He muttered something else, then relapsed into a state
of perplexity. It was a strange business indeed. In the first chamber, which
had been switched on before the others, the two eggs at the very base of the
ray had broken open. One of them had even rolled to one side. The empty shell
was lying on the asbestos floor in the ray.
    "The devil only knows," muttered
Alexander Semyonovich. "The windows are closed and they couldn't have
flown away over the roof, could they?"
    He threw back his head and looked at some big
holes in the glass roof.
    "Of course, they couldn't, Alexander
Semyonovich!" exclaimed Dunya in surprise. "Chickens can't fly. They
must be here somewhere. Chuck, chuck, chuck," she called, peering into the
corners of the conservatory, which were cluttered with dusty flower pots, bits
of boards and other rubbish. But no chicks answered her call.
    The whole staff spent about two hours running
round the farmyard, looking for the runaway chickens and found nothing. The day
passed in great excitement. The duty guard on the chambers was reinforced by
the watchman, who had strict orders to look through the chamber windows every
quarter of an hour and call Alexander Semyonovich if anything happened. The
guard sat huffily by the door, holding his rifle between his knees. What with
all the worry Alexander Semyonovich did not have lunch until nearly two. After
lunch he slept for an hour or so in the cool shade on the former She-remetev
ottoman, had a refreshing drink of the farm's kvass and slipped into the
conservatory to make sure everything was alright. The old watchman was lying on
his stomach on some bast matting and staring through the observation window of
the first chamber. The guard was keeping watch by the door.
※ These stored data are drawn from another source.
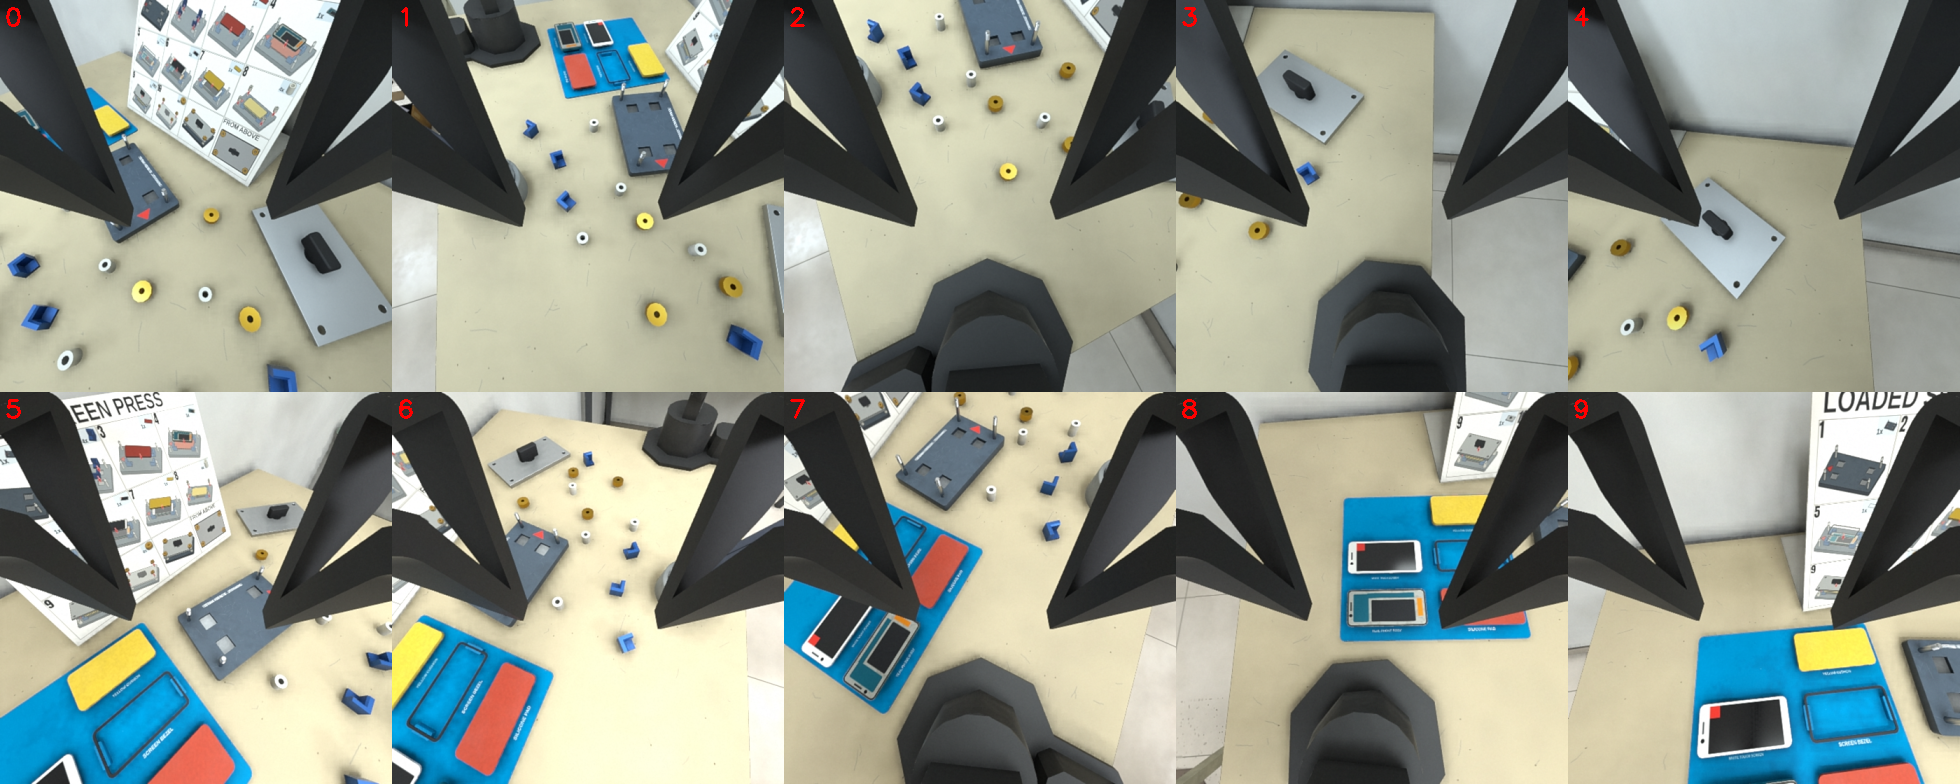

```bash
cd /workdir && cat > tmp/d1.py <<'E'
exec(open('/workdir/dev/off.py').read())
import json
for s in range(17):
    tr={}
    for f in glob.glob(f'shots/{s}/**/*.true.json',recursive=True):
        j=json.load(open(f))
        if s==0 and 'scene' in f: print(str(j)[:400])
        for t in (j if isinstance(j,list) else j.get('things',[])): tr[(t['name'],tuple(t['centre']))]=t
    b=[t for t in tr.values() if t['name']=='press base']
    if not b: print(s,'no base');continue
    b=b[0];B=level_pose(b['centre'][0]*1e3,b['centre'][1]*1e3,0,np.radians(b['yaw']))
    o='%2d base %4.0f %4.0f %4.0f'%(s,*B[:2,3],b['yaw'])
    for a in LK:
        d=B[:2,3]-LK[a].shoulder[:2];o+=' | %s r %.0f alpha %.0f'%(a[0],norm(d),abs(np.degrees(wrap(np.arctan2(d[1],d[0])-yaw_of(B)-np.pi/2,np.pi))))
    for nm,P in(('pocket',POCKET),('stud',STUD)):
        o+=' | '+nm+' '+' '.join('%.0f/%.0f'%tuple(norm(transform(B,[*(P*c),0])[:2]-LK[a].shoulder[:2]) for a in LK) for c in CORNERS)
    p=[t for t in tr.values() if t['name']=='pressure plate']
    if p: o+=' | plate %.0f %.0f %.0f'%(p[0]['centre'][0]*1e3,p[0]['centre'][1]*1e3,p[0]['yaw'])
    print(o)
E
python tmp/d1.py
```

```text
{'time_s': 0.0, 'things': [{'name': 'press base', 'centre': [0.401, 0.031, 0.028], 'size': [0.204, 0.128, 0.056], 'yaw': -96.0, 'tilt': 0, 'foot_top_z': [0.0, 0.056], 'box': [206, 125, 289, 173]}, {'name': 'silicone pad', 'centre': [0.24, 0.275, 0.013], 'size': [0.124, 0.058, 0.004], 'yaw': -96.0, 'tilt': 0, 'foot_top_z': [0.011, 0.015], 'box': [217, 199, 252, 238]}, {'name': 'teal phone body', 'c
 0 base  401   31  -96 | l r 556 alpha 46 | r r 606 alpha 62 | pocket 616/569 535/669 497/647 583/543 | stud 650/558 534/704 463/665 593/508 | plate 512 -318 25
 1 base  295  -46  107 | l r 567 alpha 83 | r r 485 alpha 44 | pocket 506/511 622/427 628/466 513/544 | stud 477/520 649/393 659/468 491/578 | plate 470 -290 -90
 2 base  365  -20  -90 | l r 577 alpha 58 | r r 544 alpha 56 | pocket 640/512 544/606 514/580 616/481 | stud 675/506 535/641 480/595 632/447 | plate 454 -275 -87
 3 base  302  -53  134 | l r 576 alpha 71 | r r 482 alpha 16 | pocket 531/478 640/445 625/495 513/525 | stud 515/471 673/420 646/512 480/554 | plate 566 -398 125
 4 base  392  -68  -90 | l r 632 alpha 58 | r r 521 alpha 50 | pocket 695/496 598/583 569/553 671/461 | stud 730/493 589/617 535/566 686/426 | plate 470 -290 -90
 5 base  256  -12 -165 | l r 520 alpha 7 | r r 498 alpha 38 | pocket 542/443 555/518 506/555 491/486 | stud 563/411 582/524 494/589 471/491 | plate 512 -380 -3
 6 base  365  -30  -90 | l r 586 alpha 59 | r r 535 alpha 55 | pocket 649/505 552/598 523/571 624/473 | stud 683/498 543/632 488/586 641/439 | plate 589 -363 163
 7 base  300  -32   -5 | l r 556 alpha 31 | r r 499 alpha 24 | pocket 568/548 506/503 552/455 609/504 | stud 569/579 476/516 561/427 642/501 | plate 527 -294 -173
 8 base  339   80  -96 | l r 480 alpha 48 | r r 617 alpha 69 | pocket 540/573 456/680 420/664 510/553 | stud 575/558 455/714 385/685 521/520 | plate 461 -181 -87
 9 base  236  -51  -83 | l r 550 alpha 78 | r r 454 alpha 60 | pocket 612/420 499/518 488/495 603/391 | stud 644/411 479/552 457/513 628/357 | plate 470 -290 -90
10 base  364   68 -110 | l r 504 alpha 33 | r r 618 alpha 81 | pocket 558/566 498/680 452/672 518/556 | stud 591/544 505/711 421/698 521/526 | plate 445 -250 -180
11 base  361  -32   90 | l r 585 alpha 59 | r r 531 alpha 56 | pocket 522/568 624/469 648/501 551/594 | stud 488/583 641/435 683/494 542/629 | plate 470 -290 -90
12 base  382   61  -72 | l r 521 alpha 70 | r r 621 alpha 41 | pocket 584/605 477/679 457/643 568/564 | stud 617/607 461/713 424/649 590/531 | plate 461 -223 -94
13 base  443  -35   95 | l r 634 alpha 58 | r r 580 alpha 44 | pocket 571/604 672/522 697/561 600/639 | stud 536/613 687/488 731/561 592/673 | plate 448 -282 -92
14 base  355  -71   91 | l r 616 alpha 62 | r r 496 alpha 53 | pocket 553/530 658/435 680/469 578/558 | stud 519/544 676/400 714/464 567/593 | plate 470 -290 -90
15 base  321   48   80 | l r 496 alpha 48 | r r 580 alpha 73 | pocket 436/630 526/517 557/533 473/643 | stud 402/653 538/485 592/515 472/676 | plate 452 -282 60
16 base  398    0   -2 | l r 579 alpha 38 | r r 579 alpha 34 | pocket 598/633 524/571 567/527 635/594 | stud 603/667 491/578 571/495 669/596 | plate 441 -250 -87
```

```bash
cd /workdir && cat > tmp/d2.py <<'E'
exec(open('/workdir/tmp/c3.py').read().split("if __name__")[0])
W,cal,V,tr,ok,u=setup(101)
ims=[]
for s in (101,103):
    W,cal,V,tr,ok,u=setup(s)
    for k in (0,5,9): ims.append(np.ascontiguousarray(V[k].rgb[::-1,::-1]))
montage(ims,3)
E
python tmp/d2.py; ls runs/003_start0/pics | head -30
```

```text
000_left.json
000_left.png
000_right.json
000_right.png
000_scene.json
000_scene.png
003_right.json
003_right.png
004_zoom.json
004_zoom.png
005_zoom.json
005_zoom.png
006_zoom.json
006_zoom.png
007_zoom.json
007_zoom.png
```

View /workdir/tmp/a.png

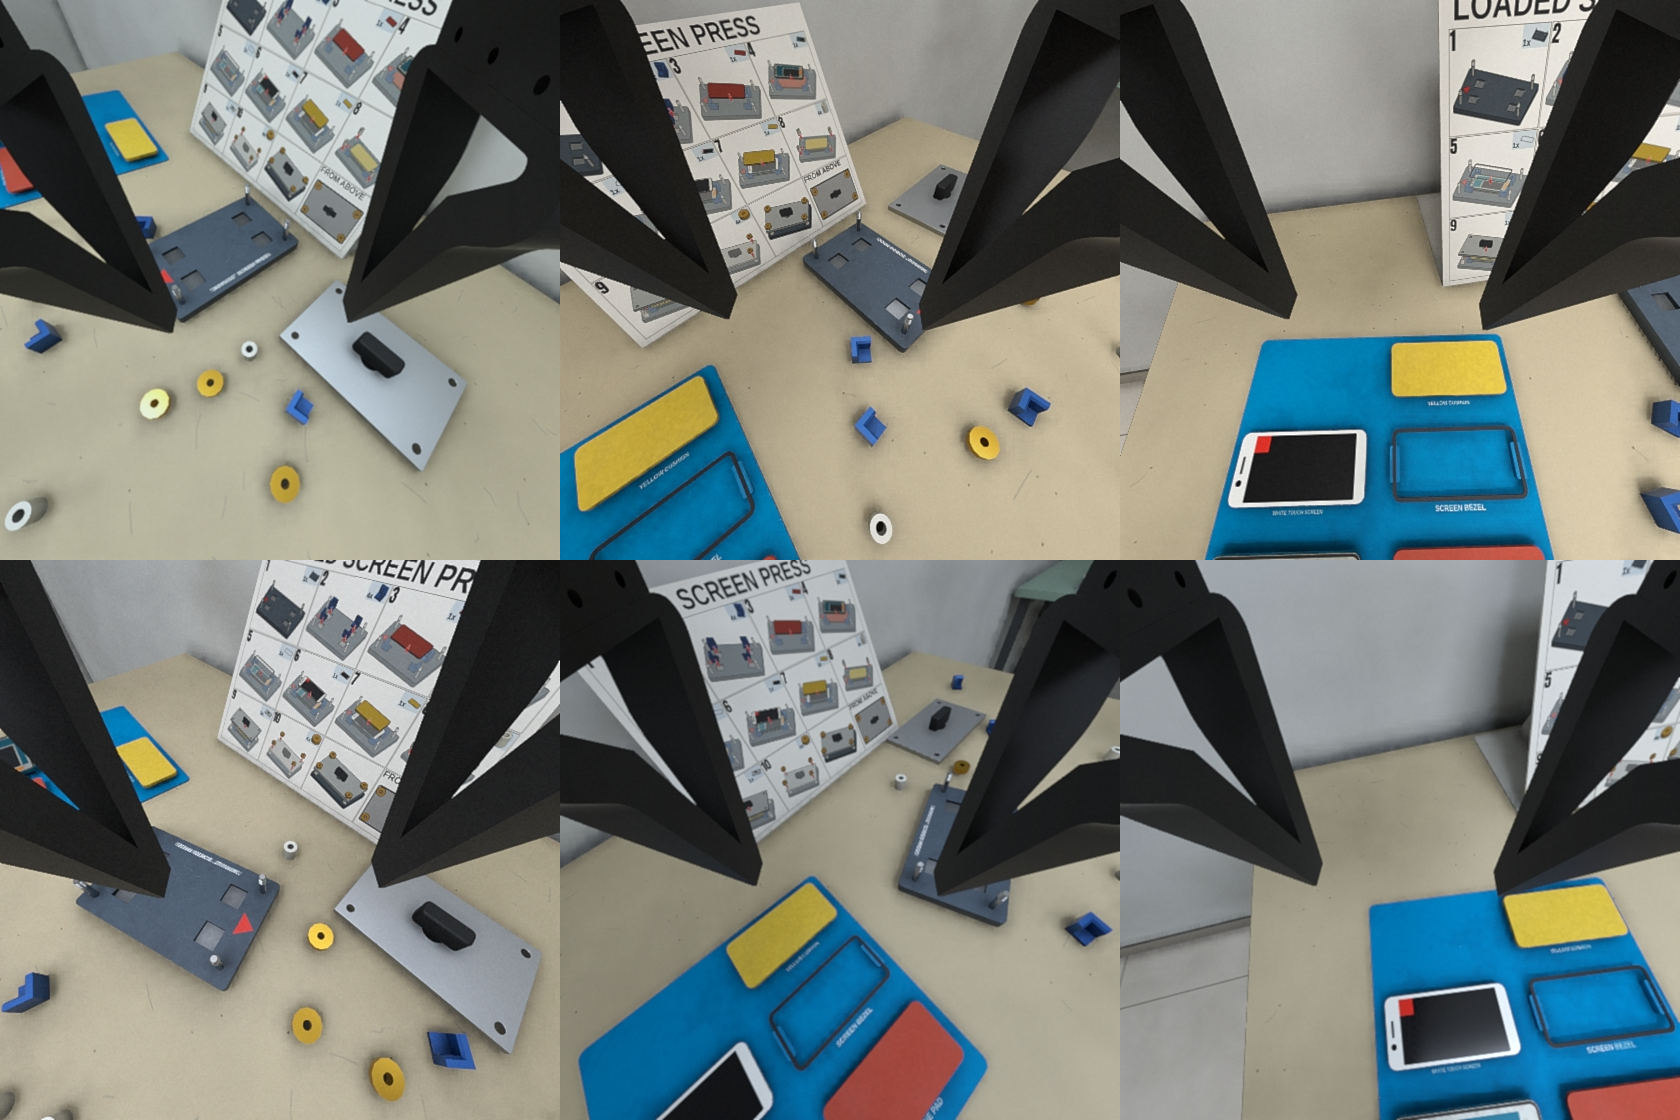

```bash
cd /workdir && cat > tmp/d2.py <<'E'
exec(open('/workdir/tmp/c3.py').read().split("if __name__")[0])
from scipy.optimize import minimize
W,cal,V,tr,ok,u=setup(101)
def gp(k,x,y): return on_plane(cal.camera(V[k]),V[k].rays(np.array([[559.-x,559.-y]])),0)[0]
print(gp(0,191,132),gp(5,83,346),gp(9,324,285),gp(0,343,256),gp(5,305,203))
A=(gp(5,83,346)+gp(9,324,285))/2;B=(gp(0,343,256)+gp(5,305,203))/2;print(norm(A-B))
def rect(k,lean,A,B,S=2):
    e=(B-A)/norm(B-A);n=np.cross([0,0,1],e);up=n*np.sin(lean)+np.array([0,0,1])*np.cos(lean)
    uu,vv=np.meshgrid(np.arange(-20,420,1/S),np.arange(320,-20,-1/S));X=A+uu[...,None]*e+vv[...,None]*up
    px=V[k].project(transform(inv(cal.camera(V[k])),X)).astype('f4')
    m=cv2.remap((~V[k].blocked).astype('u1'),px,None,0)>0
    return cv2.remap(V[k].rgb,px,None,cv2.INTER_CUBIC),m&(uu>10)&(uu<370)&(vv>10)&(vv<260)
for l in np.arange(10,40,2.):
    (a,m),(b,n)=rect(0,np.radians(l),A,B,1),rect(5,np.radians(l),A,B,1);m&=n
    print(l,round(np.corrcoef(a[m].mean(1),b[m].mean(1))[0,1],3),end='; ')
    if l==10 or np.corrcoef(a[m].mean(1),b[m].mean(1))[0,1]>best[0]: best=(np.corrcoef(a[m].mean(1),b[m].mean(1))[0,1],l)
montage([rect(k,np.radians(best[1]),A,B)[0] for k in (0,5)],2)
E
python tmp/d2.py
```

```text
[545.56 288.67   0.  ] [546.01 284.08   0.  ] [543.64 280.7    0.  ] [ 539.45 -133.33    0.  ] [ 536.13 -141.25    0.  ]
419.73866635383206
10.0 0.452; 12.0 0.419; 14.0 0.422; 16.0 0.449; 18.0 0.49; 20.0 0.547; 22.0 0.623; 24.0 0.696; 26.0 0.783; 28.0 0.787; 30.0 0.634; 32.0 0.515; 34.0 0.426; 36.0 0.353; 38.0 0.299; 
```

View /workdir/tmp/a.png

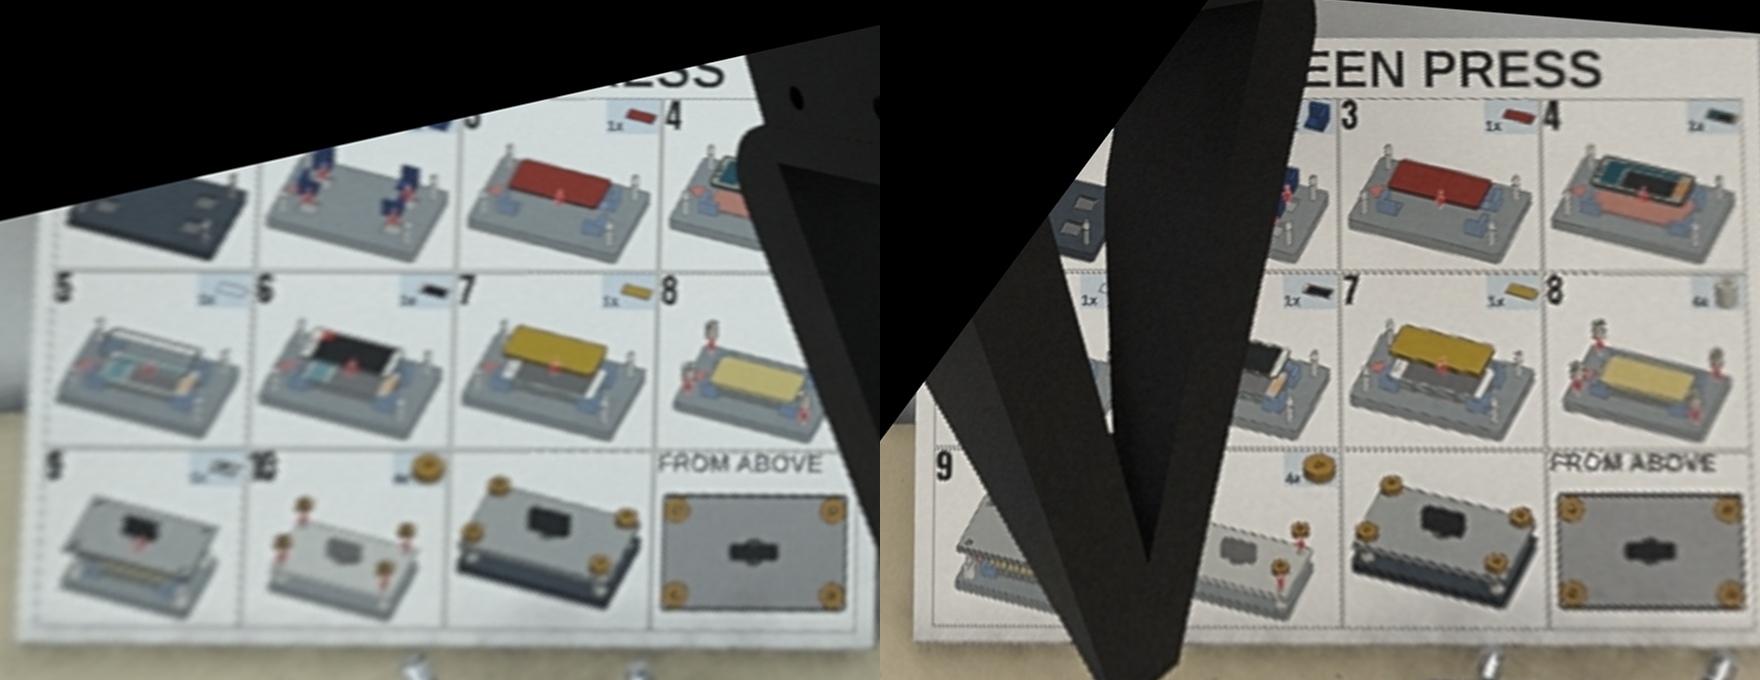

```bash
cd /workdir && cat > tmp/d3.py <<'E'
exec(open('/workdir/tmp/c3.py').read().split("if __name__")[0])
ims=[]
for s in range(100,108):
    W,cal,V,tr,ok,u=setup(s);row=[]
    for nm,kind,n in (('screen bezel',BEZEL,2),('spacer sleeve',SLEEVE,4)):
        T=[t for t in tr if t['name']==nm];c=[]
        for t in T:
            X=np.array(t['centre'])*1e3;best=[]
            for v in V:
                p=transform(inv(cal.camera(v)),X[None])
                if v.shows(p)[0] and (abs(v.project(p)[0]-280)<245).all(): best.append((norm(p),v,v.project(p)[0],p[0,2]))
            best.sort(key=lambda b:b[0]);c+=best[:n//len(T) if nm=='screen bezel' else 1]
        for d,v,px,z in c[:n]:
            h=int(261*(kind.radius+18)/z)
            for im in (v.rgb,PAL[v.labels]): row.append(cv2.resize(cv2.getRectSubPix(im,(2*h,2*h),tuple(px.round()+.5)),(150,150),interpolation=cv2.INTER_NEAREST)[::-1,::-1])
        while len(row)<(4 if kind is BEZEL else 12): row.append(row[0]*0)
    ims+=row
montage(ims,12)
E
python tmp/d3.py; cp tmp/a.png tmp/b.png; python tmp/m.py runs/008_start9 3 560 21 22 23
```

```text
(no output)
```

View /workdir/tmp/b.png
    But there was a piece of news: the eggs in the
third chamber, which had been switched on last, were making a kind of gulping,
hissing sound, as if something inside them were whimpering.
    "They're hatching out alright," said
Alexander Semyonovich. "That's for sure. See?" he said to the
watchman.
    "Aye, it's most extraordinary," the latter
replied in a most ambiguous tone, shaking his head.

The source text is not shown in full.